5.8L’auteur explique que l’enquête en cours est un exercice de pure forme et déclare que le recours interne en question existe bien sur le papier, mais qu’il est inopérant. Il fait valoir que les justiciables ont peur, à juste raison, d’exercer de tels recours dans la mesure où: a) les procureurs et les autres organes compétents ne procèdent pas à de véritables enquêtes; b) tout est fait pour décourager les personnes qui exercent de tels recours; c) l’attitude officielle consiste à ne pas tenir les forces de la Fédération de Russie pour responsables de leurs actes devant la loi; et d) les membres des forces fédérales russes ne sont pas poursuivis en cas de plainte pour exécutions extrajudiciaires.

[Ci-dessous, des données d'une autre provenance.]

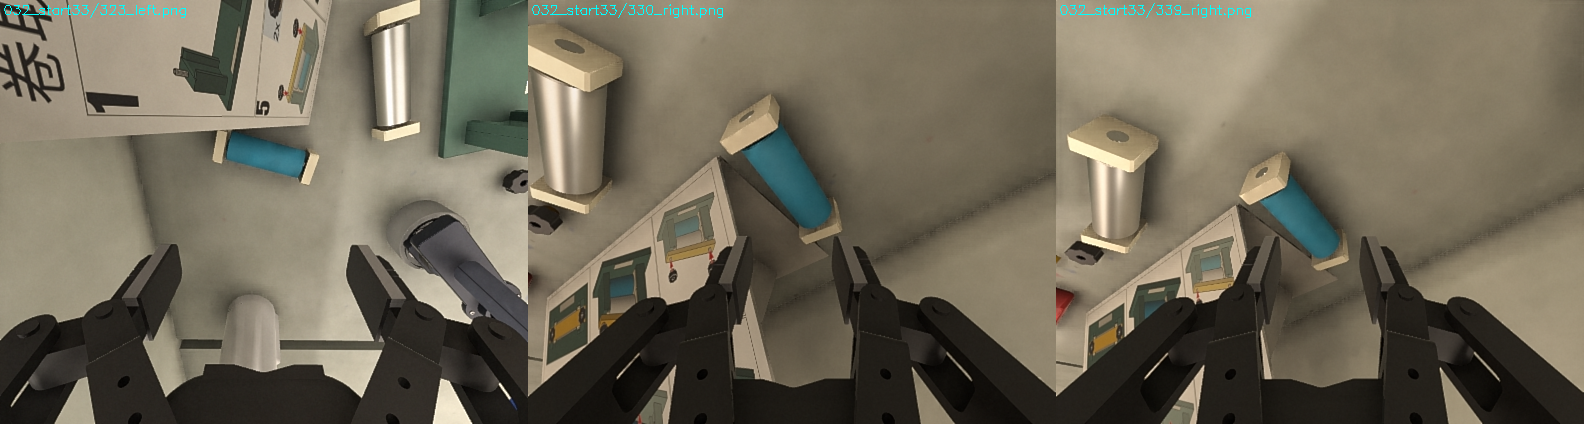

Observations complémentaires de l ’ État partie sur les commentaires de l ’ auteur
6.1Dans une réponse du 25 mai 2007, l’État partie déclare que, le 1er juin 2006, le bureau du Procureur de l’arrondissement Staropromyslovsky a décidé de suspendre l’enquête sur les circonstances de la mort de Mme Amirova sur la base de l’article 208, paragraphe 1, partie 1, du Code de procédure pénale, parce qu’il était impossible d’identifier le(s) responsable(s).
6.2Concernant les faits, l’État partie ajoute que, à la suite de la découverte du corps de Mme Amirova, un certain nombre d’examens supplémentaires ont été effectués sur les lieux du crime. Ces examens n’ont toutefois donné aucun résultat concret. L’État partie réaffirme que, selon le dossier de l’affaire pénale, l’auteur n’a jamais réclamé d’examen médico-légal du corps de sa femme. Au contraire, le dossier contient le procès-verbal de l’interrogatoire de l’auteur du 14 avril 2001, dans lequel il refuse d’autoriser l’exhumation du corps de Mme Amirova et d’indiquer l’emplacement de sa tombe. L’État partie affirme que l’auteur a refusé de signer ce procès-verbal.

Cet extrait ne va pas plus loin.